If x = 5 units, y = 7 units, and h = 6 units, find the area of the trapezoid shown above using decomposition.
Area of trapezoid = (x + y) * h / 2
Area of trapezoid = (5 + 7) * 6 / 2
Area of trapezoid = 12 * 6 / 2
Area of trapezoid = 72 / 2
Area of trapezoid = 36 units^2
To find the area of the trapezoid using decomposition, we can divide it into two simpler shapes: a rectangle and a triangle. Then, we can calculate the individual areas of these shapes and add them together to find the total area of the trapezoid.
First, let's identify the different parts of the trapezoid. The longer parallel sides are called bases, and the shorter sides are called legs. In this case, the bases are the sides with lengths x = 5 units and y = 7 units. The perpendicular distance between the bases is called the height, which is h = 6 units.
Now, we can calculate the area of the trapezoid using decomposition:
1. Calculate the area of the rectangle: The base of the rectangle is the length y = 7 units, and the height is the same as the trapezoid's height, h = 6 units. The area of the rectangle is given by the formula: Area_rectangle = base * height = y * h = 7 * 6 = 42 square units.
2. Calculate the area of the triangle: The base of the triangle is the difference between the lengths of the two bases, so Base_triangle = y - x = 7 - 5 = 2 units. The height of the triangle is the same as the trapezoid's height, h = 6 units. The area of the triangle is given by the formula: Area_triangle = (1/2) * base * height = (1/2) * (y - x) * h = (1/2) * 2 * 6 = 6 square units.
3. Add the areas of the rectangle and the triangle to find the total area of the trapezoid: Area_trapezoid = Area_rectangle + Area_triangle = 42 + 6 = 48 square units.
Therefore, the area of the trapezoid is 48 square units.
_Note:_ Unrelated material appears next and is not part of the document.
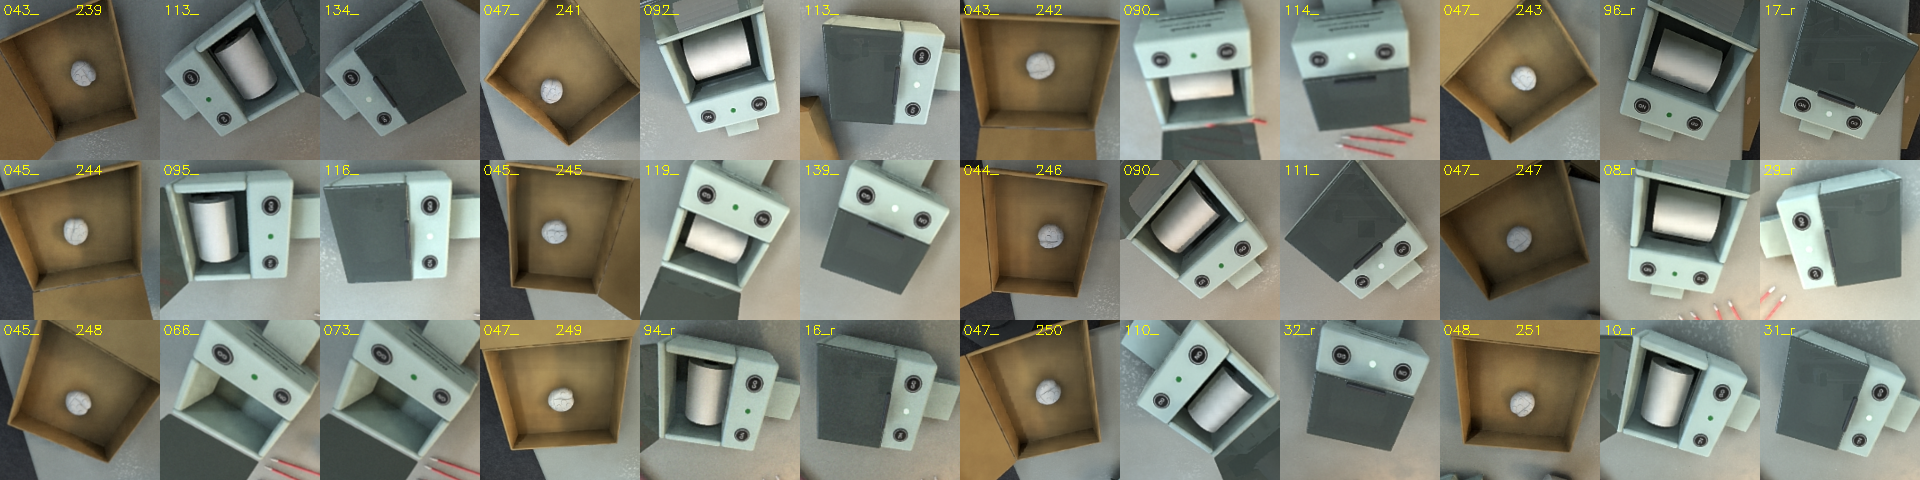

To find the area of the trapezoid using decomposition, we need to divide it into simpler shapes and calculate their areas individually.
Step 1: Divide the trapezoid into two triangles and a rectangle.
First, draw a line from the top left corner (A) to the bottom right corner (D). This creates two triangles. Let's label the new point of intersection as E.
Step 2: Calculate the area of the rectangle.
The rectangle can be defined as the base of the trapezoid, with length h, and the height is given by the length of the side AD, which is y. So, the area of the rectangle is given by:
Area of Rectangle = base x height = h x y
Step 3: Calculate the areas of the two triangles.
The first triangle (AEB) has a base length of x and a height length of h-y. Therefore, its area can be calculated as:
Area of Triangle 1 = 0.5 x base x height = 0.5 x x x (h-y)
Similarly, the second triangle (CED) has a base length of x and a height length of y. Its area can be calculated as:
Area of Triangle 2 = 0.5 x base x height = 0.5 x x x y
Step 4: Add up the areas of the rectangle and the two triangles.
Total Area of Trapezoid = Area of Rectangle + Area of Triangle 1 + Area of Triangle 2
Total Area of Trapezoid = (h x y) + (0.5 x x x (h-y)) + (0.5 x x x y)
To find the numerical value of the area, substitute the given values for x, y, and h into the equation and calculate the result.